En ce temps-là, Jésus passa de l’autre côté de la mer de Galilée, le lac de Tibériade. Une grande foule le suivait, parce qu’elle avait vu les signes qu’il accomplissait sur les malades. Jésus gravit la montagne, et là, il était assis avec ses disciples. Or, la Pâque, la fête des Juifs, était proche. Jésus leva les yeux et vit qu’une foule nombreuse venait à lui. Il dit à Philippe : « Où pourrions- nous acheter du pain pour qu’ils aient à manger ? » Il disait cela pour le mettre à l’épreuve, car il savait bien, lui, ce  qu’il allait faire. Philippe lui répondit : « Le salaire de deux cents journées ne suffirait pas pour que chacun reçoive un peu de pain. » Un de ses disciples, André, le frère de Simon- Pierre, lui dit : « Il y a là un jeune garçon qui a cinq pains d’orge et deux poissons, mais qu’est-ce que cela pour tant de   monde ! » Jésus dit : « Faites asseoir les gens. » Il y avait beaucoup d’herbe à cet endroit. Ils s’assirent donc, au nombre d’environ cinq mille hommes. Alors Jésus prit les pains et, après avoir rendu grâce, il les distribua aux convives ; il leur donna aussi du poisson, autant qu’ils en voulaient. Quand ils eurent mangé à leur faim, il dit à ses disciples : « Rassemblez les morceaux en surplus, pour que rien ne se perde. » Ils les rassemblèrent, et ils remplirent douze paniers avec les morceaux des cinq pains d’orge, restés en surplus pour ceux qui prenaient cette nourriture. À la vue du signe que Jésus avait accompli, les gens disaient : « C’est vraiment lui le Prophète annoncé, celui qui vient dans le monde. » Mais Jésus savait qu’ils allaient venir l’enlever pour faire de lui leur roi ; alors de nouveau il se retira dans la montagne, lui seul.
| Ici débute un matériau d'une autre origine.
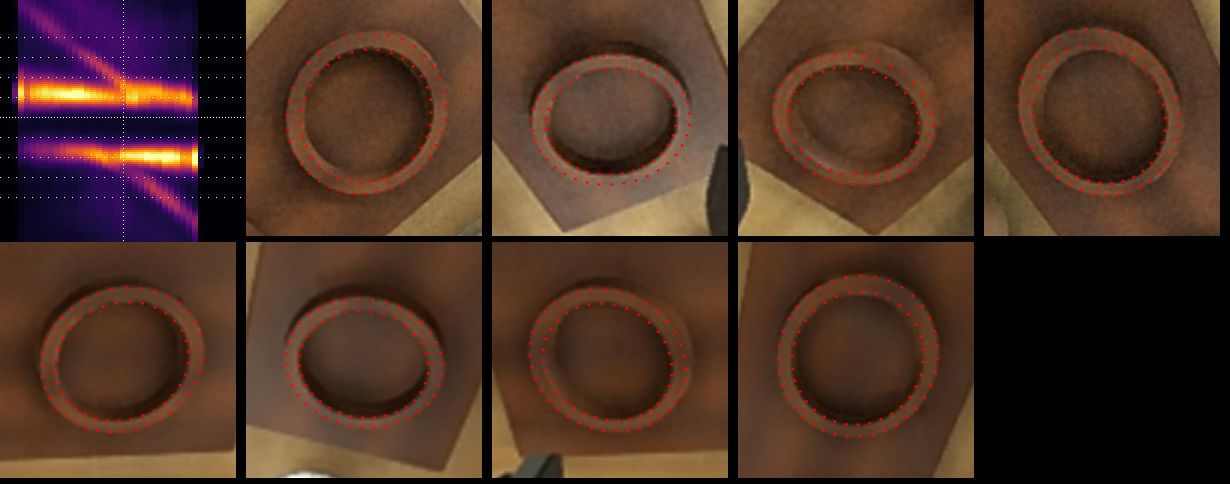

Prière  sur  les  offrandes :

Reçois avec bonté, Seigneur, les offrandes de ton peuple : garde-le sous ta protection, pour qu’il ne perde aucun des biens que tu lui donnes, et qu’il découvre ceux qui demeurent toujours. Par Jésus.

Antienne  de  communion : Rm 4, 25

Le Christ, notre Seigneur, livré pour nos péchés, Dieu l’a ressuscité pour nous rendre  saints.  Alléluia.

Prière  après la  communion :

Ne cesse pas de protéger avec amour, Seigneur, ceux que tu as sauvés : la passion de ton Fils les a rachetés, qu’ils mettent leur joie dans sa résurrection. Lui qui règne

Méditation

Le conseil de Gamaliel dans la première lecture nous rappelle sur quel fondement nous devons construire si nous ne voulons pas être ébranlés par les soucis du monde présent. En effet si nos projets, nos activités, notre travail, notre famille ou notre se fondent sur Dieu et agissent en tant que tel, alors rien ne pourra les faire tomber. La foule qui suit Jésus a pu le constater avec Joie : avec le Seigneur même la faim n’a pas pu constituer un obstacle.